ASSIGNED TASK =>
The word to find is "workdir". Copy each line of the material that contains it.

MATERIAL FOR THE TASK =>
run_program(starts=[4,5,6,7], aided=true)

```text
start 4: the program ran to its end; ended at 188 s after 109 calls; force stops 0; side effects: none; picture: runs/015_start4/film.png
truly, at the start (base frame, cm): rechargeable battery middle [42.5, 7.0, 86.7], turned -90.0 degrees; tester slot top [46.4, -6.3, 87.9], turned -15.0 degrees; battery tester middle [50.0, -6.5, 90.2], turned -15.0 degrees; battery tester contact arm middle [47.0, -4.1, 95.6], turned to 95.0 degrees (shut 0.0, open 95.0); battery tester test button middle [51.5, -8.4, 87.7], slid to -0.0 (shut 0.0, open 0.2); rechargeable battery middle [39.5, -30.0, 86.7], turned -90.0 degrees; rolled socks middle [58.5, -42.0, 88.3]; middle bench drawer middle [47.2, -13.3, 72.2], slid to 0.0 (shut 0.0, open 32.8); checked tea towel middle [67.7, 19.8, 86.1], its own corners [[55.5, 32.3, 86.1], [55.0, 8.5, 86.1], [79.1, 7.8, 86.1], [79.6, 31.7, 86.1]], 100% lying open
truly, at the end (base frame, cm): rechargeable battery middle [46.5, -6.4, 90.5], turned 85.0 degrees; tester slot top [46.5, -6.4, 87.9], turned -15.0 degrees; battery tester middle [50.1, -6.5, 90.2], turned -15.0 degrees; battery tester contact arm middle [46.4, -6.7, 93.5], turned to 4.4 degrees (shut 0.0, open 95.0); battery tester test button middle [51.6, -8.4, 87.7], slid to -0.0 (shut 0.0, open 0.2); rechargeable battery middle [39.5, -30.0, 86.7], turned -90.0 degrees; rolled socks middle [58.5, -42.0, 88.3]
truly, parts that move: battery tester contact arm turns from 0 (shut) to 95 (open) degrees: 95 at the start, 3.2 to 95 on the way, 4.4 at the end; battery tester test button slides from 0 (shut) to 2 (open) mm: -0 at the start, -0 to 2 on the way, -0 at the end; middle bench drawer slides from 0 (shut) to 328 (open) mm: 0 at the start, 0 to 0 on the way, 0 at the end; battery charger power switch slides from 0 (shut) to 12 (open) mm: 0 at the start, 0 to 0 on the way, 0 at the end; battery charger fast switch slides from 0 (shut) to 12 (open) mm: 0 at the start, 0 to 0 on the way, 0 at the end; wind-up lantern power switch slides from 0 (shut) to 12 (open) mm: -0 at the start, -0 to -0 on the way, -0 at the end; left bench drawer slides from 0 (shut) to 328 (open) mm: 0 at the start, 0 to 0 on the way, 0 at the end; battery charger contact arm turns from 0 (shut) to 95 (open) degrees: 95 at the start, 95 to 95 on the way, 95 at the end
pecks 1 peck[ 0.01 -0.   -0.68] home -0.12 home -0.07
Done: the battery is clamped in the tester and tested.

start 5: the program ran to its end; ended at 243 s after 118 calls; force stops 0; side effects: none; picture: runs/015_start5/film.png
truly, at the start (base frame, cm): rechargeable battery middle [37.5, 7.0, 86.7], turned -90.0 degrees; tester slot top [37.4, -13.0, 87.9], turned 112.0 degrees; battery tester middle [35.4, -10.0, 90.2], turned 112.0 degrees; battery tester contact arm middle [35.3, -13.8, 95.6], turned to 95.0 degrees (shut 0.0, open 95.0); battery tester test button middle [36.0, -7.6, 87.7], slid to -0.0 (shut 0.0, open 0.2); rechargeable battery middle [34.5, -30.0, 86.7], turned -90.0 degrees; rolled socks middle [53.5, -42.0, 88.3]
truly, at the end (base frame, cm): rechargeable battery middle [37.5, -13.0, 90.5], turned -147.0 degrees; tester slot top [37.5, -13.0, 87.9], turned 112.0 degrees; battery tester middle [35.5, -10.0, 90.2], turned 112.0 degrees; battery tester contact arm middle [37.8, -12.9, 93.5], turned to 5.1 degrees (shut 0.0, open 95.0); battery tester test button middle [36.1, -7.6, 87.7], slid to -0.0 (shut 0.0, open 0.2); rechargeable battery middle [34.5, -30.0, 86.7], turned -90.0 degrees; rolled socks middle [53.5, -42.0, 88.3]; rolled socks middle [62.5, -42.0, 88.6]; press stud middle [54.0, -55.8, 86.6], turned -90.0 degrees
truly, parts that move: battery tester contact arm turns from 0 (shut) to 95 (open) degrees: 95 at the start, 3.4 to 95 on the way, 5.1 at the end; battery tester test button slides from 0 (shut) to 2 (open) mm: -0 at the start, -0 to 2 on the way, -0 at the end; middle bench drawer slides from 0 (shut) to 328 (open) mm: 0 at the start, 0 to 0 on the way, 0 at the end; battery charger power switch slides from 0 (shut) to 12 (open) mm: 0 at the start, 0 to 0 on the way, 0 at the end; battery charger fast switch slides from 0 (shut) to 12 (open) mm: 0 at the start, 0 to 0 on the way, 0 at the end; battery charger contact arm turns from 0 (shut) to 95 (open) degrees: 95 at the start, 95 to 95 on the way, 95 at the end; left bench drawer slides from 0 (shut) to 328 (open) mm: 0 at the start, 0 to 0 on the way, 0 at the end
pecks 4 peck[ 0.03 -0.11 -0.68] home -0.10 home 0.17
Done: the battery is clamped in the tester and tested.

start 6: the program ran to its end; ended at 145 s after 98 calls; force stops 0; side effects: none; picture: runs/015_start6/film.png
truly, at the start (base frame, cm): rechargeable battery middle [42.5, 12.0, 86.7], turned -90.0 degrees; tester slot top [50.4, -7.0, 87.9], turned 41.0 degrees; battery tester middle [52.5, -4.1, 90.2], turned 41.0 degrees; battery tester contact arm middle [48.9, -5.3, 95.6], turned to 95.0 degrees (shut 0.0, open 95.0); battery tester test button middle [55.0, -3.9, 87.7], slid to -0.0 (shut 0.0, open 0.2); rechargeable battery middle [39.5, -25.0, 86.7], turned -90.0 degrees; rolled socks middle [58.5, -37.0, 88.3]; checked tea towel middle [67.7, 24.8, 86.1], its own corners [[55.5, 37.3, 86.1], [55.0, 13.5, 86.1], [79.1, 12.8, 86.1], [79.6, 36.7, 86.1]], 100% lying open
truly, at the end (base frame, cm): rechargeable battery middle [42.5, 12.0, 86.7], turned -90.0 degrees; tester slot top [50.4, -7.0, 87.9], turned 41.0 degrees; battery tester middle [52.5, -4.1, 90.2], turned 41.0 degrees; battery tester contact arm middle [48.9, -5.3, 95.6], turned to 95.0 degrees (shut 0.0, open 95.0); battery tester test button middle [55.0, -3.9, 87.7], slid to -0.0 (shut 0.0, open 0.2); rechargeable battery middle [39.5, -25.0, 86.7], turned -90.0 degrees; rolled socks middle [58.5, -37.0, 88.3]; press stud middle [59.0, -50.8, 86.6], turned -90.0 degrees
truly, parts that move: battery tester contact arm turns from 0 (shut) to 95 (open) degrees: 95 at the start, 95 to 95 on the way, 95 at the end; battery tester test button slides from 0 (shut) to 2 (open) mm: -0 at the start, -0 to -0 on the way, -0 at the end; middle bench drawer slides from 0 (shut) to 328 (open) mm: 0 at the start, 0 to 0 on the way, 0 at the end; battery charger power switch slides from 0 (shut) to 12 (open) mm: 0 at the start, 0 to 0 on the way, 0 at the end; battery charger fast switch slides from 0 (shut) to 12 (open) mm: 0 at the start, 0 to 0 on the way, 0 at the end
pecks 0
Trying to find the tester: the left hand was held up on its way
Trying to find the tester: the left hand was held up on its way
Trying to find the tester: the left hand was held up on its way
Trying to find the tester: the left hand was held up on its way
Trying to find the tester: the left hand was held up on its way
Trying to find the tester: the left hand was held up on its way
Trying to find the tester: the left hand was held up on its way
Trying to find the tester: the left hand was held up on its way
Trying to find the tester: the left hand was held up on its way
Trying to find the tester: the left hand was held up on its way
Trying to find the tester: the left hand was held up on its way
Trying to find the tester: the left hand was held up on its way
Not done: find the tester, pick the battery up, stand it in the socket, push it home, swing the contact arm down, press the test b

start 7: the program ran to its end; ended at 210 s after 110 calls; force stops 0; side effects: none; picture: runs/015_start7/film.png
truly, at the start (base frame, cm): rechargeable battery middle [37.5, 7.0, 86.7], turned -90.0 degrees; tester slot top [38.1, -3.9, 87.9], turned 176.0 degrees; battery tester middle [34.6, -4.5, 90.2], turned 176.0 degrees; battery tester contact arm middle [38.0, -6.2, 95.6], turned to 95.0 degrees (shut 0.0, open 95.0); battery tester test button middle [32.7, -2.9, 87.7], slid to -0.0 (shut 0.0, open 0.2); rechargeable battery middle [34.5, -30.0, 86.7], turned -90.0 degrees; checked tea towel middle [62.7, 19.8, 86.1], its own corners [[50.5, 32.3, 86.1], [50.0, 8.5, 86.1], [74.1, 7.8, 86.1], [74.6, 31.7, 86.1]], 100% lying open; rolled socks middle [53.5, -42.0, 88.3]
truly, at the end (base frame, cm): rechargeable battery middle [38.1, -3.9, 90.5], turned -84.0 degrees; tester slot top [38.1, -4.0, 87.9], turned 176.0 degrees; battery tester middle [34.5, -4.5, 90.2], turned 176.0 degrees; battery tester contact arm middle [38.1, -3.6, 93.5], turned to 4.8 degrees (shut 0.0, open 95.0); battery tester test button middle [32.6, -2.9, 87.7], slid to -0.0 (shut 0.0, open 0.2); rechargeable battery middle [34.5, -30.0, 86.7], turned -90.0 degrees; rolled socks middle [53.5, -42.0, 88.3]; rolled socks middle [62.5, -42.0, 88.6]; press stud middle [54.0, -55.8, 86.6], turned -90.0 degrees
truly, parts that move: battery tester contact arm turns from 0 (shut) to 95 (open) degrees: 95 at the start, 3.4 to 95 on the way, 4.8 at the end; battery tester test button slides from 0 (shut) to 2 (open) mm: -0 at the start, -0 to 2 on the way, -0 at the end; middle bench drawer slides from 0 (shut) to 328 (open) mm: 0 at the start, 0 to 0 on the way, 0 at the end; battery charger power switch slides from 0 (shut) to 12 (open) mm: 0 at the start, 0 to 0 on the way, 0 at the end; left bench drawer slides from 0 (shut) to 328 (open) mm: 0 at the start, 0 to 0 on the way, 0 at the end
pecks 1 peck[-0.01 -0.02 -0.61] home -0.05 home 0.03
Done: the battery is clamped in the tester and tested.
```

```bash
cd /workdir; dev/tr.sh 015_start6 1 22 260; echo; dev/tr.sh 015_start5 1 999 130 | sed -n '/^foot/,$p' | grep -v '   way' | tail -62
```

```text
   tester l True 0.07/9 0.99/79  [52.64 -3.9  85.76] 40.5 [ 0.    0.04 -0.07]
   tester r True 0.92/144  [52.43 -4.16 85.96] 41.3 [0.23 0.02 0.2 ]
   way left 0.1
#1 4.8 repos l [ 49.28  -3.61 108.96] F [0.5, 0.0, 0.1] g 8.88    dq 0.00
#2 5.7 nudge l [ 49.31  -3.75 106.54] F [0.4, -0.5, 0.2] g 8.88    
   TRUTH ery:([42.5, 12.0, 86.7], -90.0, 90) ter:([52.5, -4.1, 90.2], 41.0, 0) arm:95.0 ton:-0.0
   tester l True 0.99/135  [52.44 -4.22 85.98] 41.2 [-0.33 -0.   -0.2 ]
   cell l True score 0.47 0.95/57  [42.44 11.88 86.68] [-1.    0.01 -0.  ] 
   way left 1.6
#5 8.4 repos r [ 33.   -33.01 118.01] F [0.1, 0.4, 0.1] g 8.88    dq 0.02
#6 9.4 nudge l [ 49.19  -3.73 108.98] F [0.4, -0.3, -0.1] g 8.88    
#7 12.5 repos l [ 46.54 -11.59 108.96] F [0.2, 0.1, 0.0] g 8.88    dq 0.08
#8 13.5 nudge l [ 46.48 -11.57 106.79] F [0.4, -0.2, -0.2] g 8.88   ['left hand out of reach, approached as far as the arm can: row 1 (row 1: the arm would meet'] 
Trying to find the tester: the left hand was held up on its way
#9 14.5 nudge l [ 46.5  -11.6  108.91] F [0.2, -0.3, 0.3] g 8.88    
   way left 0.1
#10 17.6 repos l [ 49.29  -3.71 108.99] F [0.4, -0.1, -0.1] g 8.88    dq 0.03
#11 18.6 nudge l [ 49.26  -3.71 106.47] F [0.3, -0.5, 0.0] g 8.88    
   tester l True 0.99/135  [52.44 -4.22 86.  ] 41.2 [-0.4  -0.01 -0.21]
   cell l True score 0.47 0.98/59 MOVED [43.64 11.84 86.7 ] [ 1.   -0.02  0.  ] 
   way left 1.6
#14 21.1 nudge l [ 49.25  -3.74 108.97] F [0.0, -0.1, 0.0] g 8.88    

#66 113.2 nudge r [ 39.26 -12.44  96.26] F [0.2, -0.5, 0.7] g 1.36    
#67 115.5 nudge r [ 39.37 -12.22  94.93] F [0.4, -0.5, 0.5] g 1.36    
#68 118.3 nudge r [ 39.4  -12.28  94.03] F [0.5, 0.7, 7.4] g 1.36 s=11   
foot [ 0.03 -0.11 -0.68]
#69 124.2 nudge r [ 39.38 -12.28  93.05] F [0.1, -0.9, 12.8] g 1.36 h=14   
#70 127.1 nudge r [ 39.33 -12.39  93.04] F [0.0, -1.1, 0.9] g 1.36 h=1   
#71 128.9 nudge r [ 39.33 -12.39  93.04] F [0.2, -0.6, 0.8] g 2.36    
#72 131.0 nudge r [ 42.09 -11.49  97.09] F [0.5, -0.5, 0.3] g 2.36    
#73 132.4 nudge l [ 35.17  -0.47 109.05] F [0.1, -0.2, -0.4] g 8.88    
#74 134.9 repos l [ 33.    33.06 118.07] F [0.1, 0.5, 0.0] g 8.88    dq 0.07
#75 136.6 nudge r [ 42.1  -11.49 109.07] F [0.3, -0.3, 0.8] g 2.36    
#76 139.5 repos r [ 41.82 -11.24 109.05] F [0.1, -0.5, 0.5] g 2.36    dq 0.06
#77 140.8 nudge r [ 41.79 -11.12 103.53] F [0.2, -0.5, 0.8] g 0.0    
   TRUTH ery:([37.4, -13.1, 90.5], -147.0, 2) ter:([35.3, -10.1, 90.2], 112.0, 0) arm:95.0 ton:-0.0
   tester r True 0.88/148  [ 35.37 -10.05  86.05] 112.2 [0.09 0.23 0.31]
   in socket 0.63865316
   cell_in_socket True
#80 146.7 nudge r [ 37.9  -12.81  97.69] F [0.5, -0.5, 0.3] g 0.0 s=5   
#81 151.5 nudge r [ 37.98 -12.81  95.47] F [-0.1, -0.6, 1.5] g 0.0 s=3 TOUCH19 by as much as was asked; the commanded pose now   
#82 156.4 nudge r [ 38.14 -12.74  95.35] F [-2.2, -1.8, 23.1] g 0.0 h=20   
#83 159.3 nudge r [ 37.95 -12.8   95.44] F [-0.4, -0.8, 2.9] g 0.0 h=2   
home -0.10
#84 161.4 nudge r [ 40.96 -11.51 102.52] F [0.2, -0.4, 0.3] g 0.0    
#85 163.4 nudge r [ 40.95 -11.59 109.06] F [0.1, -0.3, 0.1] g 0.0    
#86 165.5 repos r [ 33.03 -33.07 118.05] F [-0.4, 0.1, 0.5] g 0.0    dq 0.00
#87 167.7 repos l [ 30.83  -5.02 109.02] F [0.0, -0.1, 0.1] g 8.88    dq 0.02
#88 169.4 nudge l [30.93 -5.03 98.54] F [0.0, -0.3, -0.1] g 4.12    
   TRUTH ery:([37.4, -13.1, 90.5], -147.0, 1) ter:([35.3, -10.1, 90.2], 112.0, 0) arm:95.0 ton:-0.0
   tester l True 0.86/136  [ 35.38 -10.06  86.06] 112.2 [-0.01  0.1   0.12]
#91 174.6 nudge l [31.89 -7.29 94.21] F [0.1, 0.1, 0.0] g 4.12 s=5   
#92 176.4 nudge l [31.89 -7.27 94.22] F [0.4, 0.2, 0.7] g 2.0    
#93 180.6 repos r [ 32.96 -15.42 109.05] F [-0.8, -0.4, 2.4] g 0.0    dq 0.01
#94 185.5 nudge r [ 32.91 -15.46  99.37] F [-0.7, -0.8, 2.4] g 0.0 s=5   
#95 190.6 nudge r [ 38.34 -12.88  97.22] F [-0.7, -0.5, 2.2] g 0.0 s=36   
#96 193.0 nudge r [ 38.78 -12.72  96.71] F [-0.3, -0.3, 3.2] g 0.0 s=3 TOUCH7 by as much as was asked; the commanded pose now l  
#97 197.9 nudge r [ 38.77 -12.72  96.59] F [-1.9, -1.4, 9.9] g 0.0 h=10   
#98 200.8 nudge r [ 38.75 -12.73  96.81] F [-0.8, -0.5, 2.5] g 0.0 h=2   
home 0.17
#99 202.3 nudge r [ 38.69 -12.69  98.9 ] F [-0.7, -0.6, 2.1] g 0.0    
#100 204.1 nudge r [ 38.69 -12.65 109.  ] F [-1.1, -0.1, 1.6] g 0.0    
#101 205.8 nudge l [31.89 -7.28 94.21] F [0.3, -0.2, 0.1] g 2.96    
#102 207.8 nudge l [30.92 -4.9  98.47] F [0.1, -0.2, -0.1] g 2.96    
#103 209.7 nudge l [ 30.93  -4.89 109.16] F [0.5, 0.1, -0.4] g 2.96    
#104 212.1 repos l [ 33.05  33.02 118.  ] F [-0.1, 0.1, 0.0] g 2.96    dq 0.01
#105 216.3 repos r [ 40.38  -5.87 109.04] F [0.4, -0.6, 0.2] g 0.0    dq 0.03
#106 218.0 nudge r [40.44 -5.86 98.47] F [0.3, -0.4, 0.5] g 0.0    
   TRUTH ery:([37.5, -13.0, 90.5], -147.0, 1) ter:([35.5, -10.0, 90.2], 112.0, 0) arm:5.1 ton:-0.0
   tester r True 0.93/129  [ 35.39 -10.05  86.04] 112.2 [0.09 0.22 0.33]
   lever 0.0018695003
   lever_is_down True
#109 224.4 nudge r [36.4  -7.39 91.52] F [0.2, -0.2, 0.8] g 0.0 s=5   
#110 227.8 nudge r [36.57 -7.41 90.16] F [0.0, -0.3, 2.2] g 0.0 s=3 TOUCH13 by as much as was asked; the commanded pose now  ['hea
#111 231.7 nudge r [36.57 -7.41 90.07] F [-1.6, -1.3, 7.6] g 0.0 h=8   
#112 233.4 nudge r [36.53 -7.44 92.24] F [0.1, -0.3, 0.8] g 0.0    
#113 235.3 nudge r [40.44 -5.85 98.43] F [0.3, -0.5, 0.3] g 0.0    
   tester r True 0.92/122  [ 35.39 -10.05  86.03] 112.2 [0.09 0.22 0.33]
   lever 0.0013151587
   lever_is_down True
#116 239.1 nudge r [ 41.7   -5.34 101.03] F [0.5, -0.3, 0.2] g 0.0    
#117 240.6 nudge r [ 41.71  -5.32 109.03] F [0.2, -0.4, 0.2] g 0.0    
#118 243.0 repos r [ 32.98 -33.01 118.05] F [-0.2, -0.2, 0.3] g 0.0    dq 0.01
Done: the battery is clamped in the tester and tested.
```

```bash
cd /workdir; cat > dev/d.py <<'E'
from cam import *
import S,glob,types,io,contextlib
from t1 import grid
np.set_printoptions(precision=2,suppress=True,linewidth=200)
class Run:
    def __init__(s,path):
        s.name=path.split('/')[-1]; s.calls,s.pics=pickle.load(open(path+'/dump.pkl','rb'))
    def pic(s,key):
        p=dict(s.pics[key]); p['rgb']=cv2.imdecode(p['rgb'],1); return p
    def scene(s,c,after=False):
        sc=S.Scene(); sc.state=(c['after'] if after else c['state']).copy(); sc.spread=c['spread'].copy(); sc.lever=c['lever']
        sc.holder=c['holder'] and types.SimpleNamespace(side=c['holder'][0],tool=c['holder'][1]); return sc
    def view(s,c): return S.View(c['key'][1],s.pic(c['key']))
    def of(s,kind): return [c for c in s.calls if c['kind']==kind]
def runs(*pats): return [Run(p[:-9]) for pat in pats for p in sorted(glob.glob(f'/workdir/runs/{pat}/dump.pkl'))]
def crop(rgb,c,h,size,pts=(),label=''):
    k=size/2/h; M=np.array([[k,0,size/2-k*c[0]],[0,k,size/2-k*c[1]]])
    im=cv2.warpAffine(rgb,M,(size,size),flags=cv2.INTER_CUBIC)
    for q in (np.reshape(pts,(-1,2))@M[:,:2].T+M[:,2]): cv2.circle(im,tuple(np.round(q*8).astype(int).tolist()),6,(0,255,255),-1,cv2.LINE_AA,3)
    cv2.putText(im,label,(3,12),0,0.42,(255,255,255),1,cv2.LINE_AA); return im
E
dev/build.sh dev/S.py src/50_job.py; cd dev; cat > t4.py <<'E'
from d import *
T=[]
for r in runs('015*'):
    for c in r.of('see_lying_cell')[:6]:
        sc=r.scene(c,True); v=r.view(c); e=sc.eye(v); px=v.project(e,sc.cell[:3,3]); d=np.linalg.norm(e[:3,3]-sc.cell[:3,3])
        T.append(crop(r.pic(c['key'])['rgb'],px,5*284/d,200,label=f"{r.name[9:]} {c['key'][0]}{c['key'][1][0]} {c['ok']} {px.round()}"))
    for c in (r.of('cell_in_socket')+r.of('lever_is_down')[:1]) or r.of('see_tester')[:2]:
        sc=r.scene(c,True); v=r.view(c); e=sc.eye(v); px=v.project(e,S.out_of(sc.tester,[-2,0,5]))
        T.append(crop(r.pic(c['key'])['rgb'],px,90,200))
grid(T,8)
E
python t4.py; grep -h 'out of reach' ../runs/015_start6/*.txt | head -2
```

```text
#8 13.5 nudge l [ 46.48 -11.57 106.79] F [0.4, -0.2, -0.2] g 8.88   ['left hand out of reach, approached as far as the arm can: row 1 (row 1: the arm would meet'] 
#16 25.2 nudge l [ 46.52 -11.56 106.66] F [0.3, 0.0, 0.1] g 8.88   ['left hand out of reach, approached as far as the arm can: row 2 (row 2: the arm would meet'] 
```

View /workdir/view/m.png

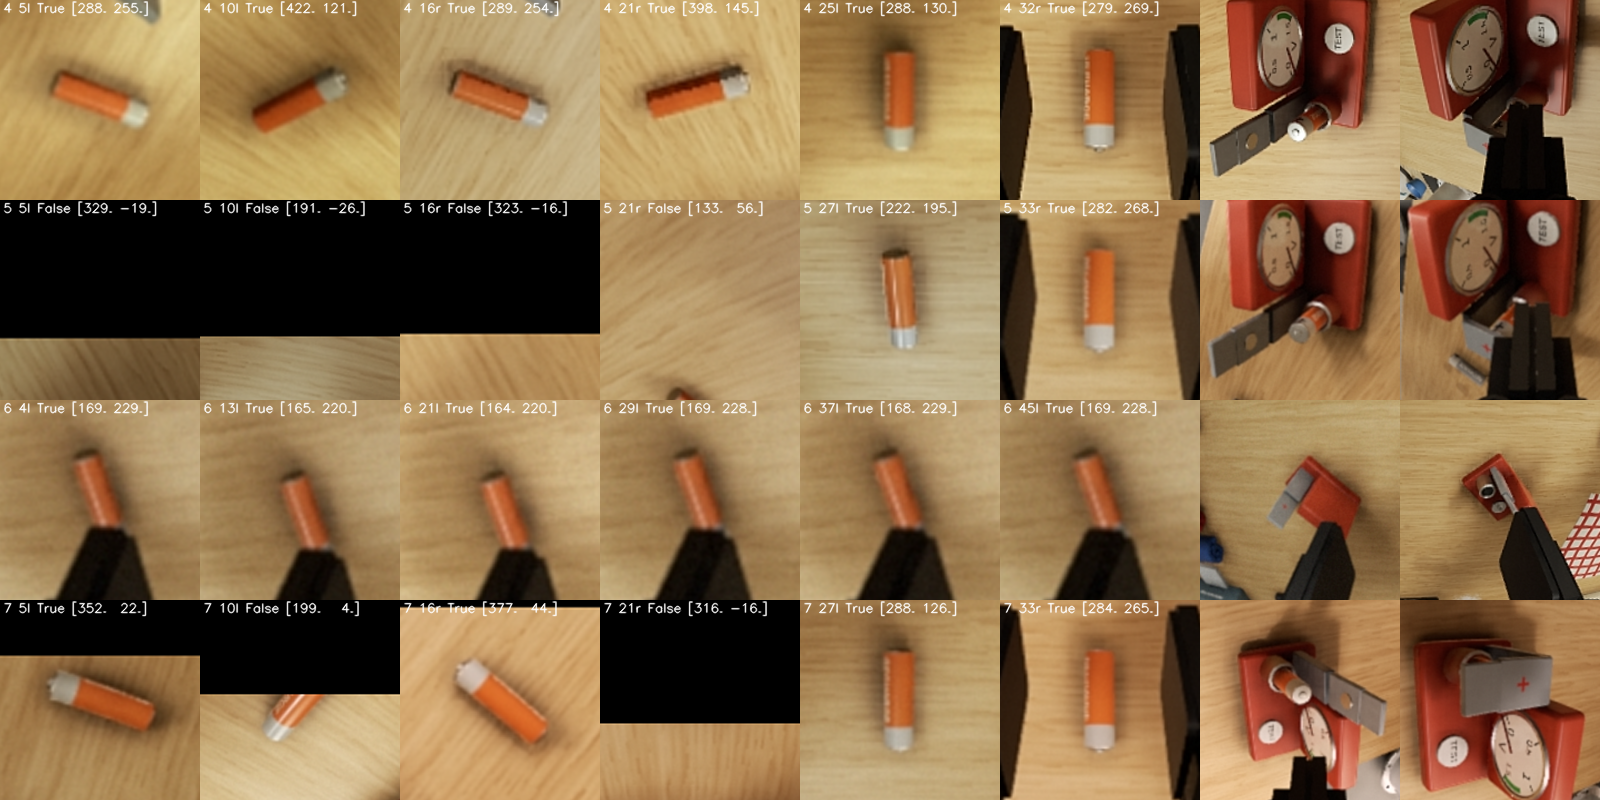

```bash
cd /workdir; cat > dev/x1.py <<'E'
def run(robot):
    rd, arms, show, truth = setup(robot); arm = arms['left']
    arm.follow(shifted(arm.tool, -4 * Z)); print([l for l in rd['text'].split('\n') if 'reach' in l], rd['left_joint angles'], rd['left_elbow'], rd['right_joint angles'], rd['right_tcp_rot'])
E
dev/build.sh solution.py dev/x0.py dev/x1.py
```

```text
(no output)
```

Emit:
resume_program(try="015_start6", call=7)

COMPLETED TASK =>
cd /workdir; dev/tr.sh 015_start6 1 22 260; echo; dev/tr.sh 015_start5 1 999 130 | sed -n '/^foot/,$p' | grep -v '   way' | tail -62
cd /workdir; cat > dev/d.py <<'E'
def runs(*pats): return [Run(p[:-9]) for pat in pats for p in sorted(glob.glob(f'/workdir/runs/{pat}/dump.pkl'))]
View /workdir/view/m.png
cd /workdir; cat > dev/x1.py <<'E'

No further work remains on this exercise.